In contrast to the slow differentiation of human stem cells, mouse stem cells differentiate substantially more quickly, reflecting a 20-day rather than a nine-month gestation timeline [5,11,12]. For example, mature neurons are produced in only 5–14 days from mouse ES cells, while the same cell types can take several months to generate from human embryonic stem (hES) cells [7,13–15]. It remains unknown if the developmental pace of one species can influence that of another. Previously, we found that hES cell differentiation was not accelerated in teratomas developed in a mouse despite being exposed to murine host factors [1]. However, we did not test whether factors active during murine embryonic development could be sufficient to accelerate hES cell differentiation.
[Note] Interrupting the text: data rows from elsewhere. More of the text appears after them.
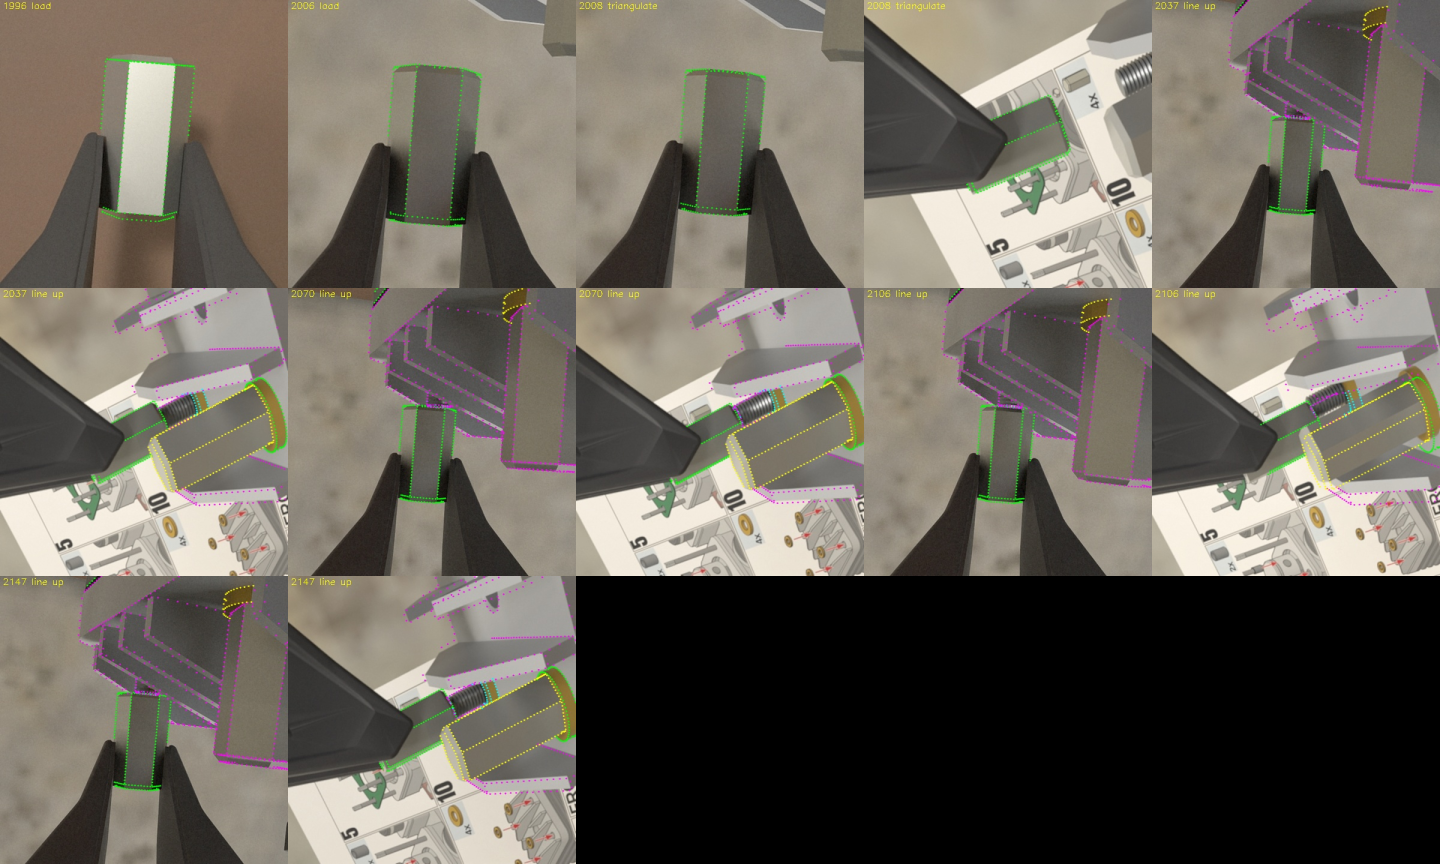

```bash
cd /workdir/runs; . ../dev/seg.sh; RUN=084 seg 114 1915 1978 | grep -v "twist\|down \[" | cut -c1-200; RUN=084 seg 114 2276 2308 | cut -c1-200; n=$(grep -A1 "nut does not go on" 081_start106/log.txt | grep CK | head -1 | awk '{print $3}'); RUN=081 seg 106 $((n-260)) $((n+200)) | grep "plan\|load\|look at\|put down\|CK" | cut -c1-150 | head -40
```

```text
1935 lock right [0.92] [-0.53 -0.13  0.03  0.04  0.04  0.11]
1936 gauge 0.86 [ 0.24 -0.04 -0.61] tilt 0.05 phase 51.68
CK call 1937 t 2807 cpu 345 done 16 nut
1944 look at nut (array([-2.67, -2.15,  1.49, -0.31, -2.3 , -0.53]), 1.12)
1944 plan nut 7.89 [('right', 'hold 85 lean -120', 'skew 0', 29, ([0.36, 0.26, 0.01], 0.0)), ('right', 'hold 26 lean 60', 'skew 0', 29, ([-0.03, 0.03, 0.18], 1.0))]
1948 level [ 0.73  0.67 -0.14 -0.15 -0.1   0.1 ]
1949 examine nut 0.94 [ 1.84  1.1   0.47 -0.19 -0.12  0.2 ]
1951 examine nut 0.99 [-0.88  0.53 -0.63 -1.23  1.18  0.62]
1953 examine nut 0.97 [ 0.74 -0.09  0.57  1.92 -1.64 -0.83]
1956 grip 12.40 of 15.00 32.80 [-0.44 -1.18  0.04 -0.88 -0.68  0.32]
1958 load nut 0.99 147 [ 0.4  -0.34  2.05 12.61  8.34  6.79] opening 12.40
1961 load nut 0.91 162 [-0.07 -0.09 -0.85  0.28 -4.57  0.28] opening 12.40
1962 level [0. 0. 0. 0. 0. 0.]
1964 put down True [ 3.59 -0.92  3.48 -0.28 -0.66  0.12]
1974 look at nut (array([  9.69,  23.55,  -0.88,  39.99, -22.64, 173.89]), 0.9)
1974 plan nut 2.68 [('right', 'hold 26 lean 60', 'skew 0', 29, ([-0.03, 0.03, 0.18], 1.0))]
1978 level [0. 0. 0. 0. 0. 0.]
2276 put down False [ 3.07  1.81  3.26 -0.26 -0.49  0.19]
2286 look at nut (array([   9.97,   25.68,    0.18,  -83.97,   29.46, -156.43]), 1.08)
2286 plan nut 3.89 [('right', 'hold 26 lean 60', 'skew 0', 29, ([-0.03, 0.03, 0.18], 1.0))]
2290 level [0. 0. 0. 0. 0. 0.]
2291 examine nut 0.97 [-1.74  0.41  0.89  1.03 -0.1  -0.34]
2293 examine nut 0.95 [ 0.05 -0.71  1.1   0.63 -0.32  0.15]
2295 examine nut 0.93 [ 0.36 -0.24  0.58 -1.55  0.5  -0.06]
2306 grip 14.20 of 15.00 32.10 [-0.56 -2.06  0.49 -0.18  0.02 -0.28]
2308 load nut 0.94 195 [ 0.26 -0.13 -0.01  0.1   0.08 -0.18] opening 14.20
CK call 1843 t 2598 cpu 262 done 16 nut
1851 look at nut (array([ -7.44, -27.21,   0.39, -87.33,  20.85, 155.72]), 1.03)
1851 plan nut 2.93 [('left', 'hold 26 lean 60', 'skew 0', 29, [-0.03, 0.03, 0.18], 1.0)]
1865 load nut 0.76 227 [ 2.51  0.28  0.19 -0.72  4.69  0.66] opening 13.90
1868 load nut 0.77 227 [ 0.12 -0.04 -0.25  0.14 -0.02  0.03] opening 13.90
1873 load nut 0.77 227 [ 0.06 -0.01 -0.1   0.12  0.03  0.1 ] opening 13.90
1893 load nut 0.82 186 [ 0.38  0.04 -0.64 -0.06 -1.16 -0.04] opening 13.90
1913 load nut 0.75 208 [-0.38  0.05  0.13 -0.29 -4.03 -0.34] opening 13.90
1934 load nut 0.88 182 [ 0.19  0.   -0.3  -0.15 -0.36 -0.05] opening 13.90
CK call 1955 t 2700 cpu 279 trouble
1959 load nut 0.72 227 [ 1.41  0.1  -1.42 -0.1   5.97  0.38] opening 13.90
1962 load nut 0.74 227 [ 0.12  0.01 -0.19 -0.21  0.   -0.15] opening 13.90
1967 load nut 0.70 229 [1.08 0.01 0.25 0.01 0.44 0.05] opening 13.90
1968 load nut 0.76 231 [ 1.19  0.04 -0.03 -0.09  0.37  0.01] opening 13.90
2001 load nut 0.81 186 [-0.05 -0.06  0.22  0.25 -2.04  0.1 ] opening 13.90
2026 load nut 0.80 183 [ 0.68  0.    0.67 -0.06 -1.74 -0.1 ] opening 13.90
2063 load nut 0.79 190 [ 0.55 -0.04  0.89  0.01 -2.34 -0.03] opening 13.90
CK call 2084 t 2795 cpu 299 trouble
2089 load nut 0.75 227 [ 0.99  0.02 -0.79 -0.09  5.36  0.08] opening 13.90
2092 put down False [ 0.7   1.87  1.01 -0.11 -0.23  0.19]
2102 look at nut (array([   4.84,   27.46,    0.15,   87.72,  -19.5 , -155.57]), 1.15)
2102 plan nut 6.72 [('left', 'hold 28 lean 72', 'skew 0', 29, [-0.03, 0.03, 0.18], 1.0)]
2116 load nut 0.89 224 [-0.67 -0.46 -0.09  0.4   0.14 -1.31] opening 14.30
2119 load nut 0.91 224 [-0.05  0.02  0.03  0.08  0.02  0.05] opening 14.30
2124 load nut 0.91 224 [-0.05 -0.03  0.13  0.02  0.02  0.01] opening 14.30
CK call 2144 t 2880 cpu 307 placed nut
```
Here, we investigated whether hES cells co-differentiated among mouse pluripotent stem cells could accelerate their developmental rate. Under neural differentiation of chimeric co-cultures, we found earlier upregulation and peak expression of hundreds of genes involved in neurogenesis, neuron maturation, and synapse signaling compared to hES cells alone. The accelerated effects were dose-dependent on the starting ratios of human-mouse cells in co-cultures, and chimeric cultures correlated to in utero human embryonic samples earlier than human cells alone. We also describe temporal differences in gene expression levels related to cell type and brain region identity, suggesting there may be other nuanced effects on gene expression from chimeric co-culture conditions. Overall, we demonstrate that chimeric human-mouse culture conditions are sufficient to accelerate elements of human stem cell differentiation.
Results
Comprehensive RNA-sequencing time course of neural differentiation in chimeric human-mouse co-cultures
We previously described a detailed RNA-sequencing (RNA-seq) time course of mouse and human pluripotent stem cells over three- or six-weeks of neural differentiation, respectively, to characterize the drastically different species-specific rates of development in vitro [1]. Here, we set out to determine if co-differentiating human cells with mouse cells together could induce the human cells to differentiation at a quickened pace. Since hES cells are thought to more closely represent a post-implantation pluripotent stage, we used the similarly-staged mouse Epiblast stem (mEpiS) cells to compare with H9 hES cells [16–18]. To identify cells from each species, we used mEpiS cells constitutively expressing cytoplasmic efficient green fluorescent protein (EGFP) and H9 cells expressing nuclear-localized H2B-mCherry (Fig 1).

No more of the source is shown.